The third basis argued was that the subpoena was an abuse because the documents should have been sought by the defendant by way of non-party discovery. It is always a vexed question as to whether it is better or proper to proceed by third party discovery or by subpoena. In the circumstances of this case I do not see any basis upon which to criticise or find that the use of the process of subpoena is an abuse of the process. Further, as pointed out by Mr Strahan, a subpoena was used so that it would produce documents in support of an application by the defendant to strike out the counter-claim against her by the 2nd third party. That application is now apparently returnable in April. For those reasons, the resort to the use of subpoena would not be an abuse of the process.
The next point made by Mr Sanger was that the subpoena was effected for an ulterior purpose because the documents sought by it would be provided on discovery by the 2nd third party. The answer to that has already been revealed in these reasons, namely, the documents to be obtained on the subpoena are not necessarily the same as those that are to be provided on discovery by the 2nd third party.
As an alternative, it seems to me, the fifth point made by Mr Sanger was that the subpoena goes against an agreement reached with the 2nd third party by the defendant extending the time for discovery to 15 February. Accordingly it is put that the subpoena should not have been called on earlier than that. Again, the processes of subpoena and discovery are different. The agreement that was reached was apparently one as to discovery and had nothing to do with the return of the subpoena, which, as I say, was directed to producing documents for the purposes of advancing the defendant's application to strike out the counter-claim against her.

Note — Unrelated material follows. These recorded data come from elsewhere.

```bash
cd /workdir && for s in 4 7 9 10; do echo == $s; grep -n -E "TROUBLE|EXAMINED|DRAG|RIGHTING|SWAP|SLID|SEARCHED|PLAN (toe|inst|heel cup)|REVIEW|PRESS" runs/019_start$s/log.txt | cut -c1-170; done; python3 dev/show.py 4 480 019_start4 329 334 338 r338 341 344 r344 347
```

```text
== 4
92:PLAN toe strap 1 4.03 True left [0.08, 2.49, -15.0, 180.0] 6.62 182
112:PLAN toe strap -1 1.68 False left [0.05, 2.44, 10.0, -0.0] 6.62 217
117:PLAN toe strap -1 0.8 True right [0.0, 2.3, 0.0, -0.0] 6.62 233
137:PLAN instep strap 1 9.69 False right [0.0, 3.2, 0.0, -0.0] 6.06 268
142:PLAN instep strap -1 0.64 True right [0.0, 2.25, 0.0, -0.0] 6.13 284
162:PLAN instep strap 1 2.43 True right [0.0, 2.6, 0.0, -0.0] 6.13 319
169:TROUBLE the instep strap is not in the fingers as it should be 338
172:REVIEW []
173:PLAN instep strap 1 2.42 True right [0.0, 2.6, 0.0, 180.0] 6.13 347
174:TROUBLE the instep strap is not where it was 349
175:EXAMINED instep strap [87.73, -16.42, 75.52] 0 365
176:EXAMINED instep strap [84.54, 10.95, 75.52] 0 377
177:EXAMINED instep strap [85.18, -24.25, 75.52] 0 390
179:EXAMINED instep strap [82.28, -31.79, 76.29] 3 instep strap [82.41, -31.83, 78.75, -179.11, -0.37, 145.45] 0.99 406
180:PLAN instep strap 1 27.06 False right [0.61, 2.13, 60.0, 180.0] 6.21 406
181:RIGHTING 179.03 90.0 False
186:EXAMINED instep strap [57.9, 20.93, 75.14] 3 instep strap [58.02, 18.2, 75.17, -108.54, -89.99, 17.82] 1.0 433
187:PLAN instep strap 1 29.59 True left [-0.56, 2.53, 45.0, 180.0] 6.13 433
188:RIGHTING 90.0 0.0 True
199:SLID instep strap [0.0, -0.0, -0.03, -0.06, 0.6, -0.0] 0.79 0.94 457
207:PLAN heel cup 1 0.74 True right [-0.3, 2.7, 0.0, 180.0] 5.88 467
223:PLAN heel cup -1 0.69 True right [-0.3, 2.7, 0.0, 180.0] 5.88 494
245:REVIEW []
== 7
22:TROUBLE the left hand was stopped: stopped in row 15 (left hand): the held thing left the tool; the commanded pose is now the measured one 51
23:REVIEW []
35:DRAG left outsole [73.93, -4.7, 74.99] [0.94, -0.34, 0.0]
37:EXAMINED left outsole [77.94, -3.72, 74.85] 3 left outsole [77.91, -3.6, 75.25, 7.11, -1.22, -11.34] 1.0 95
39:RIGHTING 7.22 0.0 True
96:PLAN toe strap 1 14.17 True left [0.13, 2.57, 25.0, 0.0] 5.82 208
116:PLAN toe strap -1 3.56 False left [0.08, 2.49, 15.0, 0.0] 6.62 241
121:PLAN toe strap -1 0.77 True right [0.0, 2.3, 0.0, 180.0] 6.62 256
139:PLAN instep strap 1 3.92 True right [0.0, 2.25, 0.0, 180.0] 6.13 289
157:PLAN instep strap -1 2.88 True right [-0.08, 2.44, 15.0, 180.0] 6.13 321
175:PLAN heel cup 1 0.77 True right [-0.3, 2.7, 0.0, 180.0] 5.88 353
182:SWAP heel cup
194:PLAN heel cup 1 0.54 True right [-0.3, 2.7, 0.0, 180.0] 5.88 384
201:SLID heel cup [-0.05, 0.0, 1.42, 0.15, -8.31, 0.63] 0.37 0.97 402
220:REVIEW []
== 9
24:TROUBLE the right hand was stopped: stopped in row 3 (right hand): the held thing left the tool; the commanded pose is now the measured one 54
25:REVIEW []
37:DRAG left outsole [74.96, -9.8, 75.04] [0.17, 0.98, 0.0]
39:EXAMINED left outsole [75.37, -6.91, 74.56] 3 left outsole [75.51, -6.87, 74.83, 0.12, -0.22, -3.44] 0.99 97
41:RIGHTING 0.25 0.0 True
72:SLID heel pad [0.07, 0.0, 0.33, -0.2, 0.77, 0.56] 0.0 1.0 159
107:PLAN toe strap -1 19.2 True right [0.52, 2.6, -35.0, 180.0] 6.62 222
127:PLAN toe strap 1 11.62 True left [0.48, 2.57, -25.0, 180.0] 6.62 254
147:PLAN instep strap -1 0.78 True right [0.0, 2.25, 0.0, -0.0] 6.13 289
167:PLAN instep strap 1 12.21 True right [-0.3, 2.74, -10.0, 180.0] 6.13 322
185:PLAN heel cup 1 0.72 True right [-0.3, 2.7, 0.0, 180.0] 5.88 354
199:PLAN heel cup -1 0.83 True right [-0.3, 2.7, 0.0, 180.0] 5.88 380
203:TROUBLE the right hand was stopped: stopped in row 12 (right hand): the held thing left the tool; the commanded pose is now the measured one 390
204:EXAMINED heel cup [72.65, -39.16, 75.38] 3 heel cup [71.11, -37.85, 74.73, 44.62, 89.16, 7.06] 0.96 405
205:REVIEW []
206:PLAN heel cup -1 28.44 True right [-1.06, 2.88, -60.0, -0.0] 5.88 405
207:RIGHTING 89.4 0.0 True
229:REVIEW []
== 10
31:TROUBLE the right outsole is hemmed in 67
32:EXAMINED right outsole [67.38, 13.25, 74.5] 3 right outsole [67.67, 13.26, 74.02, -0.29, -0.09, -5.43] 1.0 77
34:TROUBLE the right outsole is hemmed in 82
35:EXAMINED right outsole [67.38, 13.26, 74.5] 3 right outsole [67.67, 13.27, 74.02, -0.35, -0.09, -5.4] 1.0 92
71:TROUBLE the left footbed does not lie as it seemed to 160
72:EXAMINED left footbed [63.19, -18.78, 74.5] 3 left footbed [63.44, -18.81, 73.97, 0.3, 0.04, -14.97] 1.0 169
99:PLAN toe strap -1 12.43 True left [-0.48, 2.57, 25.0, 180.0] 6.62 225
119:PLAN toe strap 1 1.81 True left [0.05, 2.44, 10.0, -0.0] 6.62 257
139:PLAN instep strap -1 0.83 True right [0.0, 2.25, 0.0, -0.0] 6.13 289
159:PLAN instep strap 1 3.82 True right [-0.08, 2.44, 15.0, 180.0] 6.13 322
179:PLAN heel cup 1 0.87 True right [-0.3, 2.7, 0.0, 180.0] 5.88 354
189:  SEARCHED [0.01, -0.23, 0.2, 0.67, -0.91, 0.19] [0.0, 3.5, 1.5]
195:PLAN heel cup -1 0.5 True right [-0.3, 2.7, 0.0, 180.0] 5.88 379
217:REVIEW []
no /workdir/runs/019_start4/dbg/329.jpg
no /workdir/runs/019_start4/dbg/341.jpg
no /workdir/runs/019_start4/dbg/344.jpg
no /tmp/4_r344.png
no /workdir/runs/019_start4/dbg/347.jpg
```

For those short reasons, I find that there is no basis upon which to uphold the submission that the subpoena is an abuse of the process of the court. Considering the matter de novo, I would have made the same orders as those made by Master Wheeler, being the orders which are currently under appeal.
Thus, I dismiss the appeal by the 2nd third party against the order of Master Wheeler of 7 December 2004.
(Discussion ensued re costs.)
HIS HONOUR:
Costs will be ordered as usual, in other words, that the 2nd third party pay the costs of the appeal to the defendant.
I order -
1.The appeal from the order of Master Wheeler made 7 December 2004 be dismissed.
2.The 2nd third party pay the costs of the appeal to the defendant.